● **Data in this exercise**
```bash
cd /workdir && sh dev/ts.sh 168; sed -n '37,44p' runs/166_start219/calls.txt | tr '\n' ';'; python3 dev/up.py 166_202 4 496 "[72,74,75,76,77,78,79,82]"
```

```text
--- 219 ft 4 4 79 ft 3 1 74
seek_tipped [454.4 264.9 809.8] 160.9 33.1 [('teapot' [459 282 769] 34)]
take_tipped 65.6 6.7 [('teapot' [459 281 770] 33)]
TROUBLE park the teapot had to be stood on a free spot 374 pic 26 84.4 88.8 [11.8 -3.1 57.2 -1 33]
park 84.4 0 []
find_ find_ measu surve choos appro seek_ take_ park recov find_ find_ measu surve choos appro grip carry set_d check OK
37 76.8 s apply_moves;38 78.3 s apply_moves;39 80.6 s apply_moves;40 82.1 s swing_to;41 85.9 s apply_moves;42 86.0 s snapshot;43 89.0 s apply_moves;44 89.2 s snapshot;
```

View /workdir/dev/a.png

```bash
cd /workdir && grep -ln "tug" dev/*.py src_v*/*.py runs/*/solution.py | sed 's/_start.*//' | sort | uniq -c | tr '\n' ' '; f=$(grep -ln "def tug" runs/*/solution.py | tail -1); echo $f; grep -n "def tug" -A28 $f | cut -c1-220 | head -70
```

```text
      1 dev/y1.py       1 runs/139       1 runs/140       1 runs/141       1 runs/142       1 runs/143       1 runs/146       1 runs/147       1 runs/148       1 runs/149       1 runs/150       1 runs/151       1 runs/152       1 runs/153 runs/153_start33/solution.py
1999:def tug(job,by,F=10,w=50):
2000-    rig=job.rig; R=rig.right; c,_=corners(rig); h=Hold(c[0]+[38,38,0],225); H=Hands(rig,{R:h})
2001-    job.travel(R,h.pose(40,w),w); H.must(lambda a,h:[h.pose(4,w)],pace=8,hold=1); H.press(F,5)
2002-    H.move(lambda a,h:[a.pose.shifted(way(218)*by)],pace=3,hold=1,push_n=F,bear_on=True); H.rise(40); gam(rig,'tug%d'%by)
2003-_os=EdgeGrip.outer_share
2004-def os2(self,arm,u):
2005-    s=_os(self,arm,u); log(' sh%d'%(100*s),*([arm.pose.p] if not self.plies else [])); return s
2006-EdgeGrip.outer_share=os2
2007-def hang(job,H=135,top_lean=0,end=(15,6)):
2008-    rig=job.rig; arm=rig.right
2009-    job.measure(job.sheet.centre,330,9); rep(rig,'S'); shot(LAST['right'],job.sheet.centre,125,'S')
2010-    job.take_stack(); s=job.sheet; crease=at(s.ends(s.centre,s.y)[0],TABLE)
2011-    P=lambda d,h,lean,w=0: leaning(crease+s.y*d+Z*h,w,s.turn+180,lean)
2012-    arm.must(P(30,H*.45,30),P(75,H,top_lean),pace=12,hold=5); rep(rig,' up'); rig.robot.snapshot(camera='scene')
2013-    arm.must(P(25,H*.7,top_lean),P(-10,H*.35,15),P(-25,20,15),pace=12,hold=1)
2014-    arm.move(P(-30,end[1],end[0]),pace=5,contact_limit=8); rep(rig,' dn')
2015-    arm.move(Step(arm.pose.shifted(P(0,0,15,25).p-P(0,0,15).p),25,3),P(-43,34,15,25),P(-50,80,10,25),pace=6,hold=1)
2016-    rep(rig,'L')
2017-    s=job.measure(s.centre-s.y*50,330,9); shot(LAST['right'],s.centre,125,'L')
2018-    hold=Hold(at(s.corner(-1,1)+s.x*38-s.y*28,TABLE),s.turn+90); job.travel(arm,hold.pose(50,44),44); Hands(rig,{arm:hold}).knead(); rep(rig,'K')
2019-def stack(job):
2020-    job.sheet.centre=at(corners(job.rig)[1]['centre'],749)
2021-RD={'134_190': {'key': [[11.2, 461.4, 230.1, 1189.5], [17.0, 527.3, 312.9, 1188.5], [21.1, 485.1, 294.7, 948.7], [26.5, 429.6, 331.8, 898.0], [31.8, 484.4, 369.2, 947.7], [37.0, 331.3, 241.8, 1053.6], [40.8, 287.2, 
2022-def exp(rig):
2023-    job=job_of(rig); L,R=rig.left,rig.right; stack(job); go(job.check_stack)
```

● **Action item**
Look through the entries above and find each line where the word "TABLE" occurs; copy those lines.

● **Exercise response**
2010-    job.take_stack(); s=job.sheet; crease=at(s.ends(s.centre,s.y)[0],TABLE)
2018-    hold=Hold(at(s.corner(-1,1)+s.x*38-s.y*28,TABLE),s.turn+90); job.travel(arm,hold.pose(50,44),44); Hands(rig,{arm:hold}).knead(); rep(rig,'K')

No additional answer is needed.